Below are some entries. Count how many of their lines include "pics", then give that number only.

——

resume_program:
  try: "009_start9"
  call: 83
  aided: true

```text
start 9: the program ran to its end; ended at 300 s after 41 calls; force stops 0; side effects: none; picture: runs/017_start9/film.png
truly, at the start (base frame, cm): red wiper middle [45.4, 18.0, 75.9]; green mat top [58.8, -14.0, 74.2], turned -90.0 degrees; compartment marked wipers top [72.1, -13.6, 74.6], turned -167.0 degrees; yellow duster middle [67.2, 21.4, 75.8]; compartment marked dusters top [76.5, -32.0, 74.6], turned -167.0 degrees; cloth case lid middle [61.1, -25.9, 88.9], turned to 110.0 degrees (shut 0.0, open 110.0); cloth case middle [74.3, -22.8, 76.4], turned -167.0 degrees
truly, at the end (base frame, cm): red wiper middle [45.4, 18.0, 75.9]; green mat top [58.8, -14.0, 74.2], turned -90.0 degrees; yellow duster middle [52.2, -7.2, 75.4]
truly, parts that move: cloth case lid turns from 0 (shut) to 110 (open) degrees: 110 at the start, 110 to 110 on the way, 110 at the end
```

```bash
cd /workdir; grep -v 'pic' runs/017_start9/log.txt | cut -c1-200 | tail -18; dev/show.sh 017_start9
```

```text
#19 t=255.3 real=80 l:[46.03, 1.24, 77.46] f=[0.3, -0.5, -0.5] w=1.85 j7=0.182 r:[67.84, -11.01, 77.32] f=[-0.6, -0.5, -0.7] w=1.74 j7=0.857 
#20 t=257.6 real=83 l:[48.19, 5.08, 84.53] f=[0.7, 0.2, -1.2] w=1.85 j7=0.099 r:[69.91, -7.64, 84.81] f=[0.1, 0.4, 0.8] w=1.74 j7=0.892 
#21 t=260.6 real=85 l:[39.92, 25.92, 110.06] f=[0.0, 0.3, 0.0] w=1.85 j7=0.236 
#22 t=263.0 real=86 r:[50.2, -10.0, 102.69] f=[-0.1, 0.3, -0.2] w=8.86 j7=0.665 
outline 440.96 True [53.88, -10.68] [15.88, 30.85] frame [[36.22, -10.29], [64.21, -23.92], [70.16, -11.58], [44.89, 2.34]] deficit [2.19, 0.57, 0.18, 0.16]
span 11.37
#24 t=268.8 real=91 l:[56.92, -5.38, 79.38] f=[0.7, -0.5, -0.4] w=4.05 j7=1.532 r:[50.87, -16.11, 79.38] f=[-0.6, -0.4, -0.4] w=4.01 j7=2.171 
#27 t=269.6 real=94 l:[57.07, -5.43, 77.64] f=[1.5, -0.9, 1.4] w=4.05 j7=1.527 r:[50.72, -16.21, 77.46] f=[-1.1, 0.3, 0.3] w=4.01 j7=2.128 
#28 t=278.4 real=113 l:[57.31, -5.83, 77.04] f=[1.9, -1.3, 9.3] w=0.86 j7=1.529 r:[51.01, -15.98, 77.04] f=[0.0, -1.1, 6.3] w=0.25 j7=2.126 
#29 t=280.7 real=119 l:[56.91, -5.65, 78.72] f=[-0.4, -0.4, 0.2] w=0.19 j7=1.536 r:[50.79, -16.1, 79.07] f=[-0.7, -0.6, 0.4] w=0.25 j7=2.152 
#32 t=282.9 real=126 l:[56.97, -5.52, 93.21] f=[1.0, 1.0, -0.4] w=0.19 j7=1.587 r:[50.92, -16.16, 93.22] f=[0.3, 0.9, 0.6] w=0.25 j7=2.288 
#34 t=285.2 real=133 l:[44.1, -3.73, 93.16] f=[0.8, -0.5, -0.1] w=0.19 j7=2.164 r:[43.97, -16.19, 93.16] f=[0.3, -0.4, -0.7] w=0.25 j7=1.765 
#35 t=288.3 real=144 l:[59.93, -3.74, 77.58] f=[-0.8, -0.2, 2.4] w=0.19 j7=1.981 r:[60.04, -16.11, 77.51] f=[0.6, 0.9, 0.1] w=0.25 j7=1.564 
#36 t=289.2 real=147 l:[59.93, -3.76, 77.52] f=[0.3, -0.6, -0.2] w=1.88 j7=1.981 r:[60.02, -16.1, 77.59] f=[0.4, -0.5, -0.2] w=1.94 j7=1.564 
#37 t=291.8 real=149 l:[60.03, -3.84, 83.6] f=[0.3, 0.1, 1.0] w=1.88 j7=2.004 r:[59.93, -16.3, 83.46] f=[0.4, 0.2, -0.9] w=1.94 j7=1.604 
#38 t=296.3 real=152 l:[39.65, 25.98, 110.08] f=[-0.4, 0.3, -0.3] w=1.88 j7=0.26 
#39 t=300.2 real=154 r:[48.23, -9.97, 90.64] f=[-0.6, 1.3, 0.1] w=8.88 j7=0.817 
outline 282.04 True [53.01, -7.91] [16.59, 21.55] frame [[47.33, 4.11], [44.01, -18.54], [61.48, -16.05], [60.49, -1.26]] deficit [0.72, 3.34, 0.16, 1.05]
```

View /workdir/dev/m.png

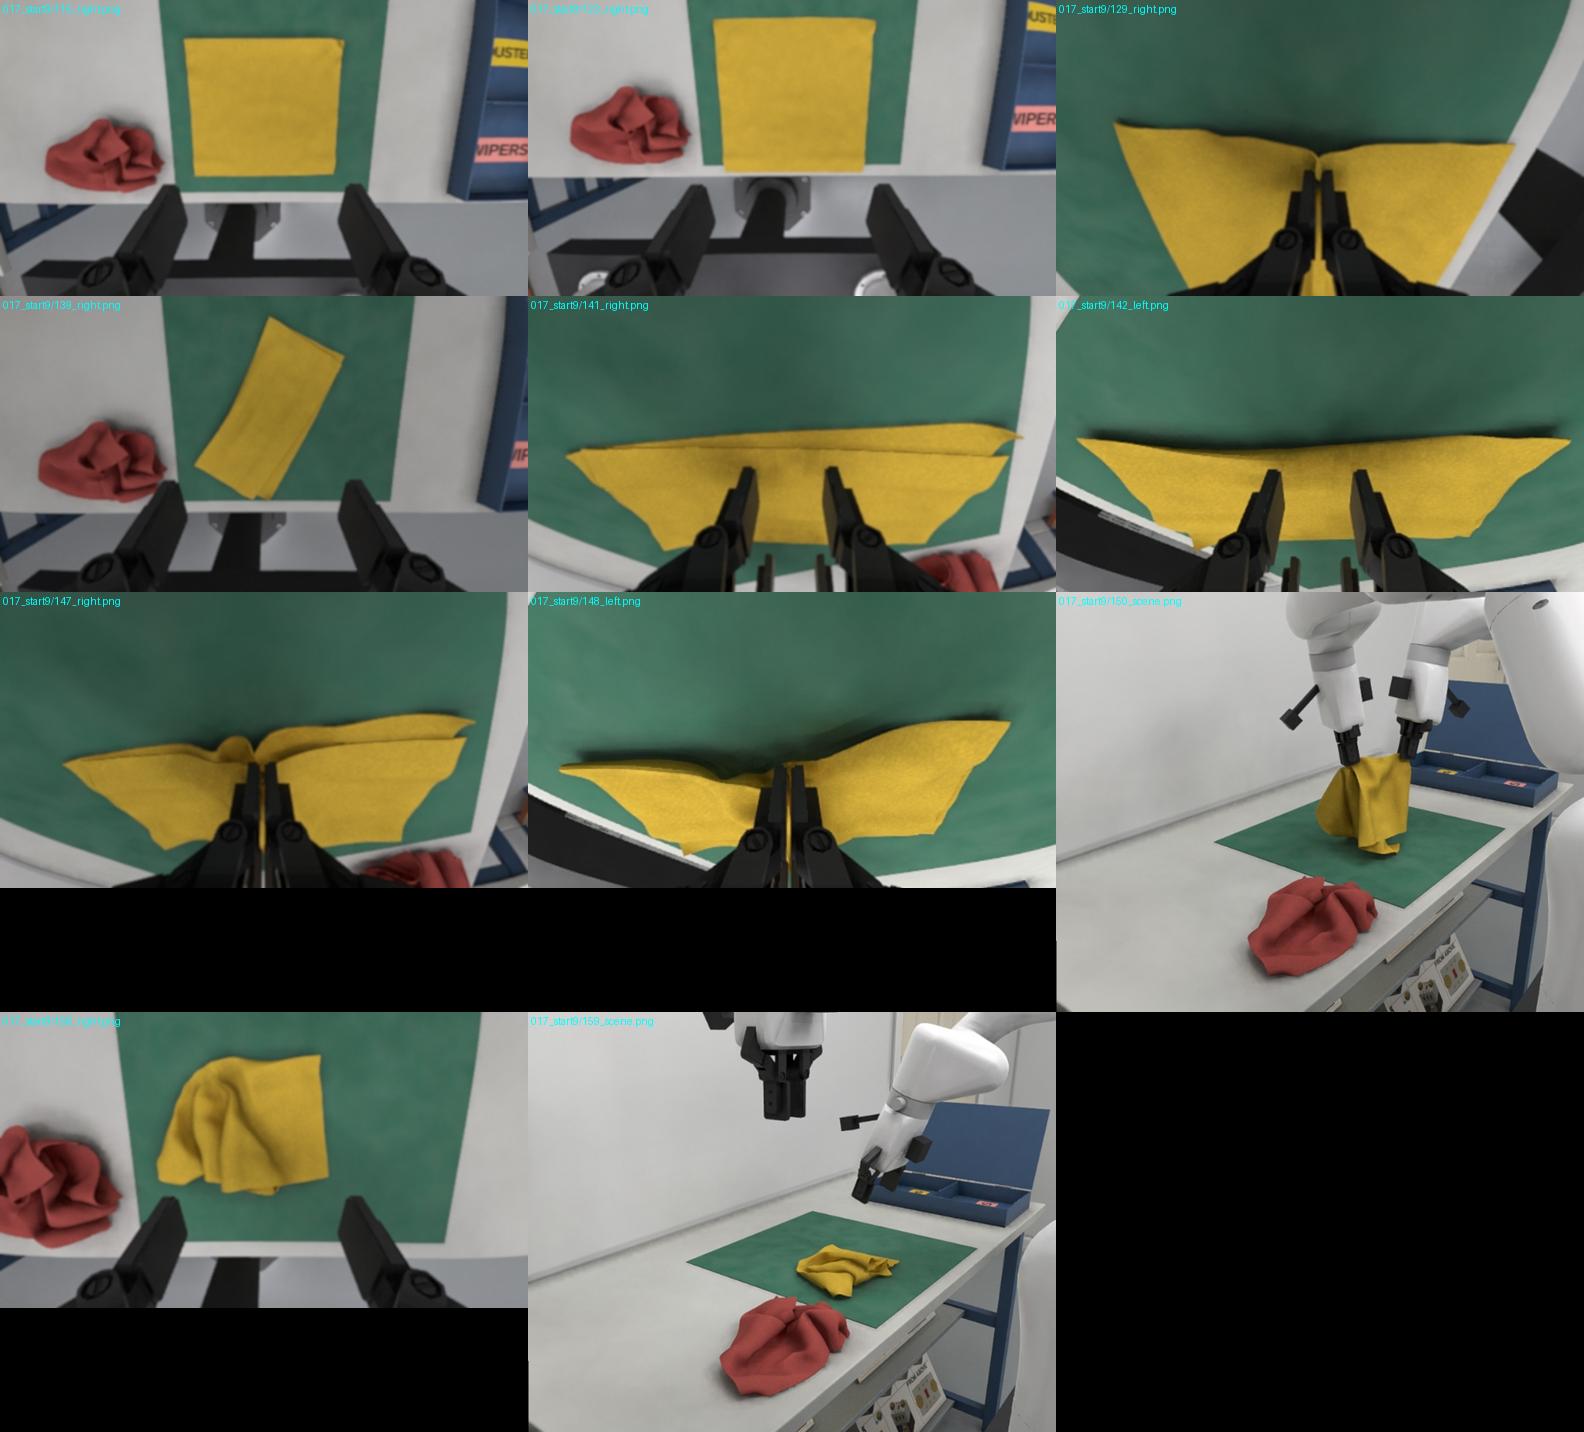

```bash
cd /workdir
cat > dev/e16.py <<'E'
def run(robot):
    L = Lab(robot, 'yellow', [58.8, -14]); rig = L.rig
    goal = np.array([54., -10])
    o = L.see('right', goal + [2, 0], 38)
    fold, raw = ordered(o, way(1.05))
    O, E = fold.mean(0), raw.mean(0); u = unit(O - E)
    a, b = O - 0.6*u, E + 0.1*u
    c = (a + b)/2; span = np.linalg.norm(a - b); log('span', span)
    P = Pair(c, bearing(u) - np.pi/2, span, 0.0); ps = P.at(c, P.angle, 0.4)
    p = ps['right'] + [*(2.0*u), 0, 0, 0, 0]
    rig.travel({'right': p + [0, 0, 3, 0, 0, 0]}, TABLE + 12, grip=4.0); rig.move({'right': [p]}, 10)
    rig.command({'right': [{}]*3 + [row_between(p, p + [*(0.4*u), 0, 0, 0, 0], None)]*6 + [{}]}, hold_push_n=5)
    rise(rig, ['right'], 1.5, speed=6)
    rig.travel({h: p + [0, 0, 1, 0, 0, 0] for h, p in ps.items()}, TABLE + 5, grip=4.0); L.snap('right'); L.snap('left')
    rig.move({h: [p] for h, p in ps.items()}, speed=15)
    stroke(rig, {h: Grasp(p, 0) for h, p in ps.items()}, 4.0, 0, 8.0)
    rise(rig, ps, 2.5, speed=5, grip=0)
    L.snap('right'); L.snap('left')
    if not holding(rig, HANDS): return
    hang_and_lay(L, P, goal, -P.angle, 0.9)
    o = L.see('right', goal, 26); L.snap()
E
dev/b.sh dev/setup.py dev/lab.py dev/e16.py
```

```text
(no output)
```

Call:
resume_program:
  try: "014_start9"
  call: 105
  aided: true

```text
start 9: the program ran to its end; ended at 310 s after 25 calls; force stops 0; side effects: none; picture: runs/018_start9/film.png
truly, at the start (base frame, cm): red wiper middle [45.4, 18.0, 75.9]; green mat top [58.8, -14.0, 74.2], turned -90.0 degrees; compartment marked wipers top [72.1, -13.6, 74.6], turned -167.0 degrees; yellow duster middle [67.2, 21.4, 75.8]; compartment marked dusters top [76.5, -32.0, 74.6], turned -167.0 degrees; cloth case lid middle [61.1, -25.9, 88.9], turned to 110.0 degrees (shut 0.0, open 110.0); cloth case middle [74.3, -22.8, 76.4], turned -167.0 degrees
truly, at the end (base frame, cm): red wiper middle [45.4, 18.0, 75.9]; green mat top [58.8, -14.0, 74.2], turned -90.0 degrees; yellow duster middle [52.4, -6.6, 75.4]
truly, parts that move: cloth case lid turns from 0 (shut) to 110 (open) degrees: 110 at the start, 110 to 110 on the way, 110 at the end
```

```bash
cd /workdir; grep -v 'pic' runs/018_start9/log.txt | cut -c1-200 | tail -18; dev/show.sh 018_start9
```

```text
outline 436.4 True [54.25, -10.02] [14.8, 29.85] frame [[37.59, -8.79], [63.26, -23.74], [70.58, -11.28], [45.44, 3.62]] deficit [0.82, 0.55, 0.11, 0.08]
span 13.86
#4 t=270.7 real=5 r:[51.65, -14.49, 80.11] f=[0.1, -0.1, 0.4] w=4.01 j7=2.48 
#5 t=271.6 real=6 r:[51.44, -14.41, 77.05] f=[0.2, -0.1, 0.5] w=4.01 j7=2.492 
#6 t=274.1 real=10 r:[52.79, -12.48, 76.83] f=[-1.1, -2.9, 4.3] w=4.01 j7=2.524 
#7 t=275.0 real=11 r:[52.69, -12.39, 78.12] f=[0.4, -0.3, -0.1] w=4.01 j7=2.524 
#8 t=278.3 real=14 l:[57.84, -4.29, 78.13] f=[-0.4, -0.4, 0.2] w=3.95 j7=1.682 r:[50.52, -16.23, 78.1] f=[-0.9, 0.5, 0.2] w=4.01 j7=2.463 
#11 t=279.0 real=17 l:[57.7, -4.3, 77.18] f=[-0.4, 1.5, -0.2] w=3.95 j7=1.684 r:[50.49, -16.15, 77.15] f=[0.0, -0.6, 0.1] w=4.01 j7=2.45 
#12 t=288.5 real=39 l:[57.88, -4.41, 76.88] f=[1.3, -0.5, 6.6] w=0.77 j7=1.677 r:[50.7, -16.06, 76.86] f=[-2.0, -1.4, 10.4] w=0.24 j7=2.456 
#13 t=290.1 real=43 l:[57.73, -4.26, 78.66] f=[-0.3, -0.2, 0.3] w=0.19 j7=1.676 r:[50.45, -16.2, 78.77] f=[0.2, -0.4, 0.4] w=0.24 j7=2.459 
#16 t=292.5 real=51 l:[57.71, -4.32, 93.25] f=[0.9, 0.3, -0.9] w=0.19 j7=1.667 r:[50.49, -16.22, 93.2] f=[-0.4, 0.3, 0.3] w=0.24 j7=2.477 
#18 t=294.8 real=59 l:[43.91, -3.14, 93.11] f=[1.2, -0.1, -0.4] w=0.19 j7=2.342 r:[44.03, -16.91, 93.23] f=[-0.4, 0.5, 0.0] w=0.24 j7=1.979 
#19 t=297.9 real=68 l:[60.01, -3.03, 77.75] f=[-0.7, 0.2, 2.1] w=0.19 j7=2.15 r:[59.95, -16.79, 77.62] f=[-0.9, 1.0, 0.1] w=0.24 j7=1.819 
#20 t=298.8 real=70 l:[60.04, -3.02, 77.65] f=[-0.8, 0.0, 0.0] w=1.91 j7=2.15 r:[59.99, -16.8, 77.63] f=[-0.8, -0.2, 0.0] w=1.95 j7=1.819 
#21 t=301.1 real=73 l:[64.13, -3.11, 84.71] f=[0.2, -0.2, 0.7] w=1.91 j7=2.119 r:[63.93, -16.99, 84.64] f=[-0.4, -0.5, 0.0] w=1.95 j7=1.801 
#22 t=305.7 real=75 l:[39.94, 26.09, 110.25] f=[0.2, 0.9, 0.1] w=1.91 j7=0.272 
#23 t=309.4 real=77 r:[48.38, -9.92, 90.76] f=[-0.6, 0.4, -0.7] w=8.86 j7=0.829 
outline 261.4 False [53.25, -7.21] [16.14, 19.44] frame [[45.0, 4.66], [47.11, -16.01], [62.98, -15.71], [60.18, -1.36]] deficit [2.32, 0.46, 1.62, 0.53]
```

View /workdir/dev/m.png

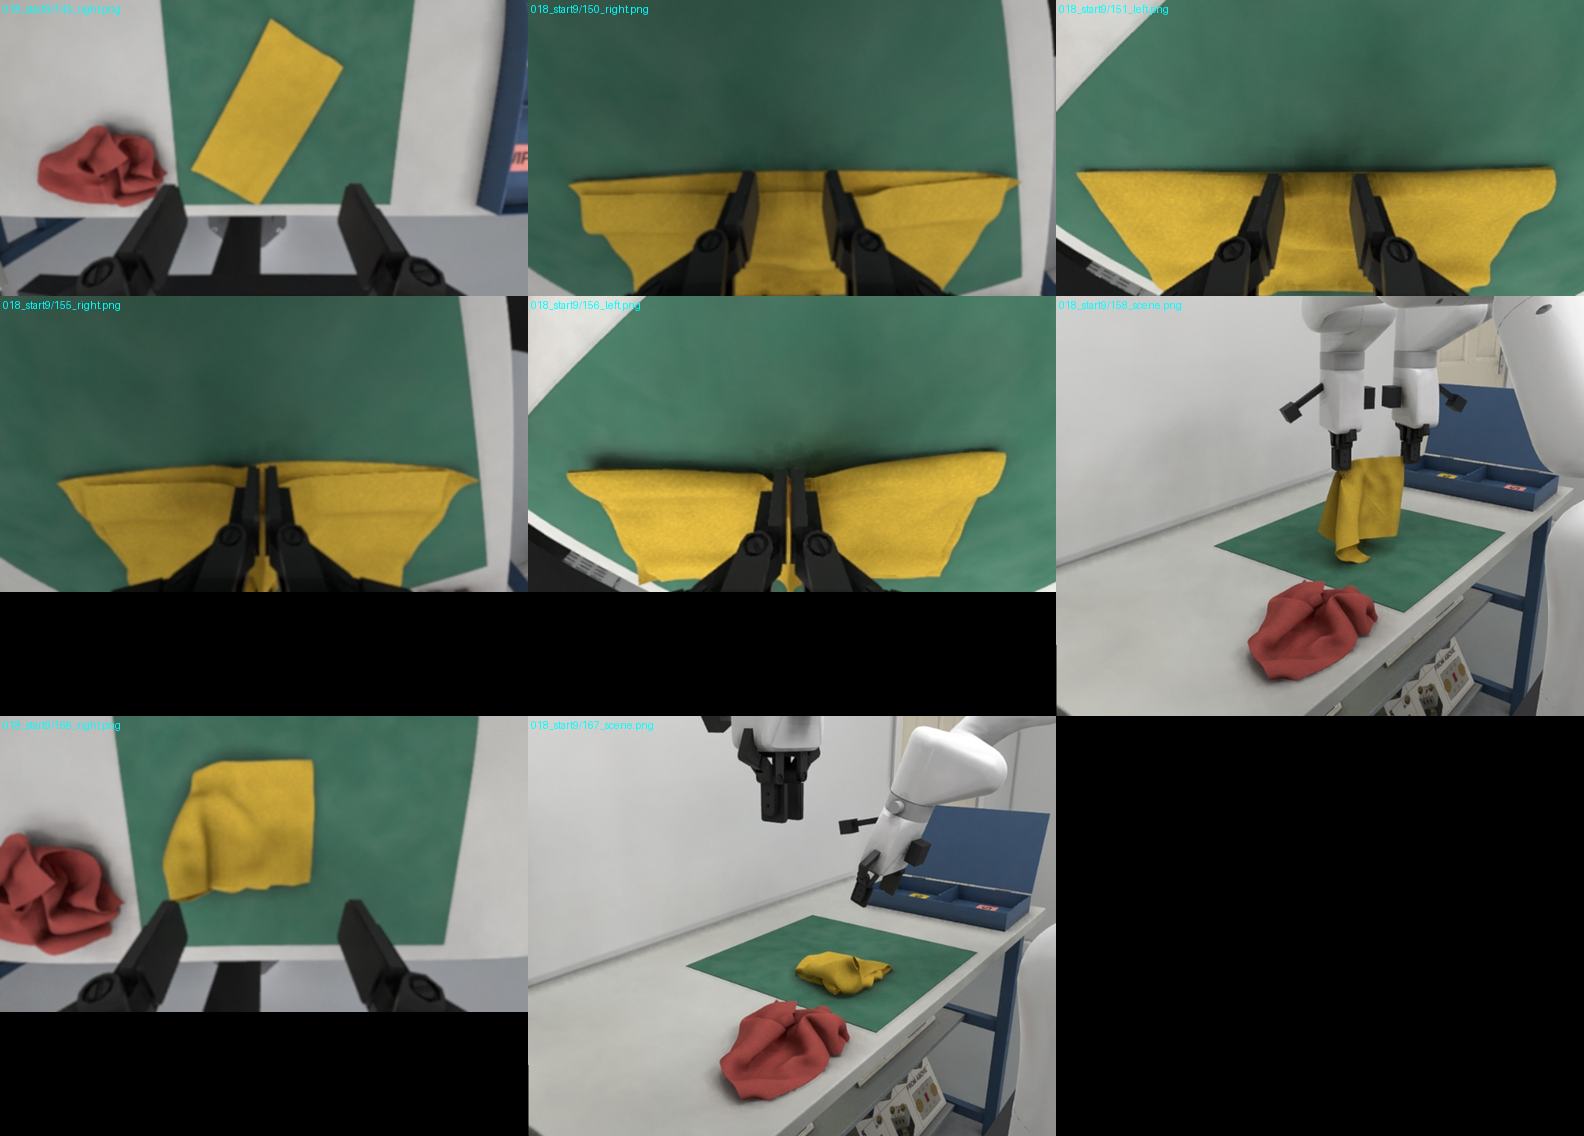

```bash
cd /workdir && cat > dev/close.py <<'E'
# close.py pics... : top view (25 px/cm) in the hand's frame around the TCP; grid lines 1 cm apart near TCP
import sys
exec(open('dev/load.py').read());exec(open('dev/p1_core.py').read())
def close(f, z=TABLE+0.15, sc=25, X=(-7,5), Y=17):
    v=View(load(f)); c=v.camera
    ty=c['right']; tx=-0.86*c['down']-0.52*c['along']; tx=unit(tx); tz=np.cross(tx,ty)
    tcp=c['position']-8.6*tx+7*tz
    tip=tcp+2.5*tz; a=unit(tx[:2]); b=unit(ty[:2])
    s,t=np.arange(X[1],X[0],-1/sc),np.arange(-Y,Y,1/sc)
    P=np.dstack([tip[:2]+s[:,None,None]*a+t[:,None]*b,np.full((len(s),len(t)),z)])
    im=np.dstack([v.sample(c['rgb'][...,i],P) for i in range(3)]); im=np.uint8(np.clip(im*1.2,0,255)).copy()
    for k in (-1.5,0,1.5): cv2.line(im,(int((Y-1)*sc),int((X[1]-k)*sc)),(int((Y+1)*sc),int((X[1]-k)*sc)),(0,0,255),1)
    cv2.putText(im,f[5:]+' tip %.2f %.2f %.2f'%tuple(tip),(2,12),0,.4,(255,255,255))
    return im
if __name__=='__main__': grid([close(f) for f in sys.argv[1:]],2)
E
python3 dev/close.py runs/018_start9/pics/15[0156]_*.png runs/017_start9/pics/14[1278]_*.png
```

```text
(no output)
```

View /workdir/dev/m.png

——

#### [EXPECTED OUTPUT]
2